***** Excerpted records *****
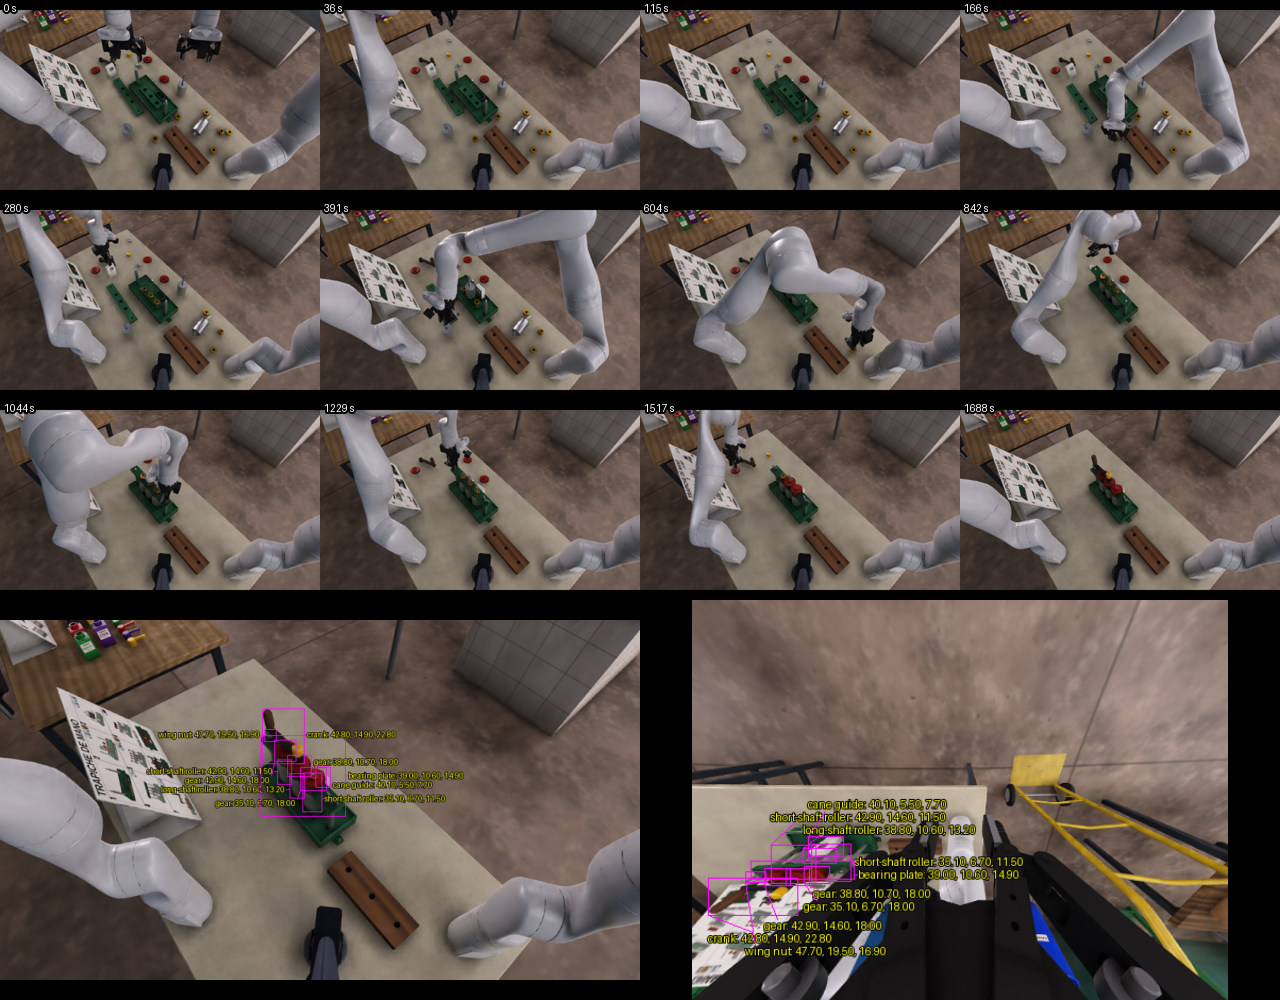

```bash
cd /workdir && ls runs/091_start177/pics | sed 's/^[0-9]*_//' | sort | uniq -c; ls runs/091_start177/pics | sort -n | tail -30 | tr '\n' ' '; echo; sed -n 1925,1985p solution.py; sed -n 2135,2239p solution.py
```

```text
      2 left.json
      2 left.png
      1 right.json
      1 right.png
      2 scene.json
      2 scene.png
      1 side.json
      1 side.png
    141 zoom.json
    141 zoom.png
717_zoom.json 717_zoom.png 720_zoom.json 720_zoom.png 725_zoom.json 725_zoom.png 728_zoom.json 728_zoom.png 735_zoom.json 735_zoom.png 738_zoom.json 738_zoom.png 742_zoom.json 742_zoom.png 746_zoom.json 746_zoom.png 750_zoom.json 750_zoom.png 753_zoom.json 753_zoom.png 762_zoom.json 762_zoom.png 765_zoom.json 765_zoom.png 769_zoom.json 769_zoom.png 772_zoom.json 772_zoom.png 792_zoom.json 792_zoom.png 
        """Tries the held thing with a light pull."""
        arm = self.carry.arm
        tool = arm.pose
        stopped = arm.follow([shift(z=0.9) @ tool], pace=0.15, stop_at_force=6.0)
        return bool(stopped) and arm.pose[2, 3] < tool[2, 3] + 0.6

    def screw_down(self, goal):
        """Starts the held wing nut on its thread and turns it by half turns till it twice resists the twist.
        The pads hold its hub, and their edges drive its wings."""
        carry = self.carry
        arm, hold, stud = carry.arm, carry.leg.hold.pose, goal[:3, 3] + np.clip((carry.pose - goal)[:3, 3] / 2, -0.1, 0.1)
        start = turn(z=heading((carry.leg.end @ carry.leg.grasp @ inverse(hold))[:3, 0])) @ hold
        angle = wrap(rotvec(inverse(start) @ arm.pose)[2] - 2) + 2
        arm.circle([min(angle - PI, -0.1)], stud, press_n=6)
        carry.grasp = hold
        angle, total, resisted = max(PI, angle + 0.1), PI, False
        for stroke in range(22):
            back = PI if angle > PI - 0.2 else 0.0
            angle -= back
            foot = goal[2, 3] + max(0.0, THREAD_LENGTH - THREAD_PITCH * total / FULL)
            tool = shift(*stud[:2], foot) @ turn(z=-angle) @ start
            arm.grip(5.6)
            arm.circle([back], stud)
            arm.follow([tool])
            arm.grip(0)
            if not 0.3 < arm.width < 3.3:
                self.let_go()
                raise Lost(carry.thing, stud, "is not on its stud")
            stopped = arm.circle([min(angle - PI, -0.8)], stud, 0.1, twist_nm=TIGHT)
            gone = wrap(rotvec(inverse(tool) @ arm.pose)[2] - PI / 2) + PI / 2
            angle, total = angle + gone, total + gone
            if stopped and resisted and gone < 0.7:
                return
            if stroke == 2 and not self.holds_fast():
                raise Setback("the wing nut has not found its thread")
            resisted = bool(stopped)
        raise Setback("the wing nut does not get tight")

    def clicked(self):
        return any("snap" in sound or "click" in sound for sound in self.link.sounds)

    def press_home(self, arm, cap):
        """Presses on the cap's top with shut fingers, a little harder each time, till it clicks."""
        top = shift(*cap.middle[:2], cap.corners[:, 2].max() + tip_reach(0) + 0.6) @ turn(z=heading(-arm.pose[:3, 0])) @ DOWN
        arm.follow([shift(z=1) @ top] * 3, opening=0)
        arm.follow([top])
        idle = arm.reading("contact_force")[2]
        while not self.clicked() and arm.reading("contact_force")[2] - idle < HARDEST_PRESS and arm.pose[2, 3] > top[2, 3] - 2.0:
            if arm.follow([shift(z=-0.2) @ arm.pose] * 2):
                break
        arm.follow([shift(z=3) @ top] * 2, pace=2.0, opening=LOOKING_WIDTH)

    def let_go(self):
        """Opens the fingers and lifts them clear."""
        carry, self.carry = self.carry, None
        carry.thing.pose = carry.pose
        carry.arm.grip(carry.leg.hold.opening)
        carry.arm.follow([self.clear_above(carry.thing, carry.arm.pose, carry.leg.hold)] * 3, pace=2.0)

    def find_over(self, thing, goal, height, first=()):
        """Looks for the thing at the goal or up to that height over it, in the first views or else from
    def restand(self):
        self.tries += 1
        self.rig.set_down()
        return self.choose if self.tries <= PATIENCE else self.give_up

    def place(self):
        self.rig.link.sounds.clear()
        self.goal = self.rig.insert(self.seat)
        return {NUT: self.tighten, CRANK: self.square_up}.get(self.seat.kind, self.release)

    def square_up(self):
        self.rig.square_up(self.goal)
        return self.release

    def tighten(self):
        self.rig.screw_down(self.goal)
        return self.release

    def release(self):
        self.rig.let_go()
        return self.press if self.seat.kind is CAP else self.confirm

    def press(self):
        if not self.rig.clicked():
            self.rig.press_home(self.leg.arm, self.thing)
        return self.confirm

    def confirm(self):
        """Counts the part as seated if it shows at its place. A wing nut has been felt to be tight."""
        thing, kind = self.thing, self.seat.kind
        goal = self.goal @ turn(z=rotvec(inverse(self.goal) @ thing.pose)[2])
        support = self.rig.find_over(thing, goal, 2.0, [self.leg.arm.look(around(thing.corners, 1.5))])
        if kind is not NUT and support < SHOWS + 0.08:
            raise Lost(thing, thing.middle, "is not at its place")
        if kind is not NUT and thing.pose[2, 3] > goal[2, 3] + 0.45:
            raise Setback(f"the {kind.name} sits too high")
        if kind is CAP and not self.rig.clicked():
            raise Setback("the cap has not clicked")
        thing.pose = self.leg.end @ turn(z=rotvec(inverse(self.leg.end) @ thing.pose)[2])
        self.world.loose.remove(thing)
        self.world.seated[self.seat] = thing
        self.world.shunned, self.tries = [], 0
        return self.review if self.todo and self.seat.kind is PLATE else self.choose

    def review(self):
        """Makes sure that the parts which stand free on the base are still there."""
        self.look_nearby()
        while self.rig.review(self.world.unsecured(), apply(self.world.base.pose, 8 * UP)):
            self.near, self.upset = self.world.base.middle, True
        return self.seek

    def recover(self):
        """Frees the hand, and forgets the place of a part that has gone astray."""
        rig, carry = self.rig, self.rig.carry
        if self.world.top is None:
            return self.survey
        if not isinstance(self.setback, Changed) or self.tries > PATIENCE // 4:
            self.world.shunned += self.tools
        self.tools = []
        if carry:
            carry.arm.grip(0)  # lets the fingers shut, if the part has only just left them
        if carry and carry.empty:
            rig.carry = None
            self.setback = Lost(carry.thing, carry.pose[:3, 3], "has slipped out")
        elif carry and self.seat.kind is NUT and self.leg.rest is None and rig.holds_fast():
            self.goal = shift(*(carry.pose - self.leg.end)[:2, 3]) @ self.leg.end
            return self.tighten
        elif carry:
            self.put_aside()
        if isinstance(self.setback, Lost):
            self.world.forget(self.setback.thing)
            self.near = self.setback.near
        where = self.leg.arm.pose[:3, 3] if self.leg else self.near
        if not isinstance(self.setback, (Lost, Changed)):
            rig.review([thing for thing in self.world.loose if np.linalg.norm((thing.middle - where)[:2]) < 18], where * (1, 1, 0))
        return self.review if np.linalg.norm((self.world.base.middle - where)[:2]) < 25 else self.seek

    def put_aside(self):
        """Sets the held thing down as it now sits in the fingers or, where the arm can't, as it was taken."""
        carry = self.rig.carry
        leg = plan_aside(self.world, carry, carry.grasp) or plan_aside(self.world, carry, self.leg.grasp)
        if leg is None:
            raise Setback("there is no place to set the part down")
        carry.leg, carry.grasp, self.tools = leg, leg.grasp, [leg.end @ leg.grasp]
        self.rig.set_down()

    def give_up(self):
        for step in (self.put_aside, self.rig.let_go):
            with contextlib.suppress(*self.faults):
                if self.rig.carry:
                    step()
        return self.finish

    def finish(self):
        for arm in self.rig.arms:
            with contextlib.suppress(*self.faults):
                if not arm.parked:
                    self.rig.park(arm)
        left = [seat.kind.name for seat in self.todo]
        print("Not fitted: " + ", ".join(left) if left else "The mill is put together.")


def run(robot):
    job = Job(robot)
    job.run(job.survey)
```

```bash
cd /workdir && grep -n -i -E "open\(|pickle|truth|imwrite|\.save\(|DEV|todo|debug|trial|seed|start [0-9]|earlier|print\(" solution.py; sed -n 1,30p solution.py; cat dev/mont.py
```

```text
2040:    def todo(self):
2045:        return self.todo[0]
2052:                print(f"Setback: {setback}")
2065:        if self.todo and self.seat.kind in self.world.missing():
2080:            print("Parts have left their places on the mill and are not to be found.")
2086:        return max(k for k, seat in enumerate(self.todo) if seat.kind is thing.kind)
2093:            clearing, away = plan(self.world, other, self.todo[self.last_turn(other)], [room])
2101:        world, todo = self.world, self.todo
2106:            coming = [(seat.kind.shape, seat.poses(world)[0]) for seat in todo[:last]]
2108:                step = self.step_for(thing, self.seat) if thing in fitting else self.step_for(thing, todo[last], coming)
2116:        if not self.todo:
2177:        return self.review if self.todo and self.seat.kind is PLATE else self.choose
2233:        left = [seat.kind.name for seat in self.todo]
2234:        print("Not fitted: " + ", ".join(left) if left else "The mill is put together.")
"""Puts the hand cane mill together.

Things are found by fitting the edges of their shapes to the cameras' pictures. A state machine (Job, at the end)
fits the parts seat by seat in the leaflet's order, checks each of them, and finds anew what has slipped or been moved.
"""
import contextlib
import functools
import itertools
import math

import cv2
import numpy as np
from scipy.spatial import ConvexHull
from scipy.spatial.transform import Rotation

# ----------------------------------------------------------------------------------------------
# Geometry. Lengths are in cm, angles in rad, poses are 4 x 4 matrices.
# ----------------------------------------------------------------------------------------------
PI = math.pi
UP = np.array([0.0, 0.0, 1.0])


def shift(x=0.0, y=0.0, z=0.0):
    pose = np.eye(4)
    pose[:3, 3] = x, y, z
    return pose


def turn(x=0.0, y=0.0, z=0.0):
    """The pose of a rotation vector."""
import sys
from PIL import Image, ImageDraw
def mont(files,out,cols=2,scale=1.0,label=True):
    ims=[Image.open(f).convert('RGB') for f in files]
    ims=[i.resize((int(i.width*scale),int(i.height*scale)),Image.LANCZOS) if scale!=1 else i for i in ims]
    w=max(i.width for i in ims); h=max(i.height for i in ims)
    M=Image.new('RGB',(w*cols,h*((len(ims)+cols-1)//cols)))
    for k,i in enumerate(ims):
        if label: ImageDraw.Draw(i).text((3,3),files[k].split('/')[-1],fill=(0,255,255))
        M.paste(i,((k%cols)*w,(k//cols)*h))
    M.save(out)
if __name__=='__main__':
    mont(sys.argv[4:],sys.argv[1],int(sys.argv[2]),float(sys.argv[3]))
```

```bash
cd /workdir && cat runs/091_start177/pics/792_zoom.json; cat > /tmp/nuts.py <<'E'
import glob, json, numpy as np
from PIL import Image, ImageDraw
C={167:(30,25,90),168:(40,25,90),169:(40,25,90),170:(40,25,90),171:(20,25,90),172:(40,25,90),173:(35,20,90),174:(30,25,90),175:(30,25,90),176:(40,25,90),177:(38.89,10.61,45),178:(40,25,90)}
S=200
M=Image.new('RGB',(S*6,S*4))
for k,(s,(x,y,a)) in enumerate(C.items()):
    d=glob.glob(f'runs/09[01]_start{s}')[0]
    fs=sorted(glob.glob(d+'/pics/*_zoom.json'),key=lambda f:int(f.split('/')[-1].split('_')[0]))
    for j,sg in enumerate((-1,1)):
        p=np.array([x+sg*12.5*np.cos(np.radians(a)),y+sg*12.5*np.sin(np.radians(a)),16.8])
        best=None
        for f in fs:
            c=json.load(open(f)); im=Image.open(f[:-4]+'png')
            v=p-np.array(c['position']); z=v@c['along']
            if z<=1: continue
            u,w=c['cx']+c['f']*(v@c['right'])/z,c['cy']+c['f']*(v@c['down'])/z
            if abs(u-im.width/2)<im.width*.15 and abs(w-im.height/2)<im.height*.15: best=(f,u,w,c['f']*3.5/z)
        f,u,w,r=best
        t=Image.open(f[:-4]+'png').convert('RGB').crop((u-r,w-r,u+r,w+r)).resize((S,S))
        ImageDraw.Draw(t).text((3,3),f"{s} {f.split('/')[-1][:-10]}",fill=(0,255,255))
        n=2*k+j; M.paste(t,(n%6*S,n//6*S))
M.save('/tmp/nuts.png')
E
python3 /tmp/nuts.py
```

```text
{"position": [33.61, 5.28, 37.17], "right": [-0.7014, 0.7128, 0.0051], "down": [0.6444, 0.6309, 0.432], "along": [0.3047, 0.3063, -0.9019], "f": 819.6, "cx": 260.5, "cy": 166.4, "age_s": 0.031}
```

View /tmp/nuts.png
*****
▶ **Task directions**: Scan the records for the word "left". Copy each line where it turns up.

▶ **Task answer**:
      2 left.json
      2 left.png
            carry.arm.grip(0)  # lets the fingers shut, if the part has only just left them
        left = [seat.kind.name for seat in self.todo]
        print("Not fitted: " + ", ".join(left) if left else "The mill is put together.")
2080:            print("Parts have left their places on the mill and are not to be found.")
2233:        left = [seat.kind.name for seat in self.todo]
2234:        print("Not fitted: " + ", ".join(left) if left else "The mill is put together.")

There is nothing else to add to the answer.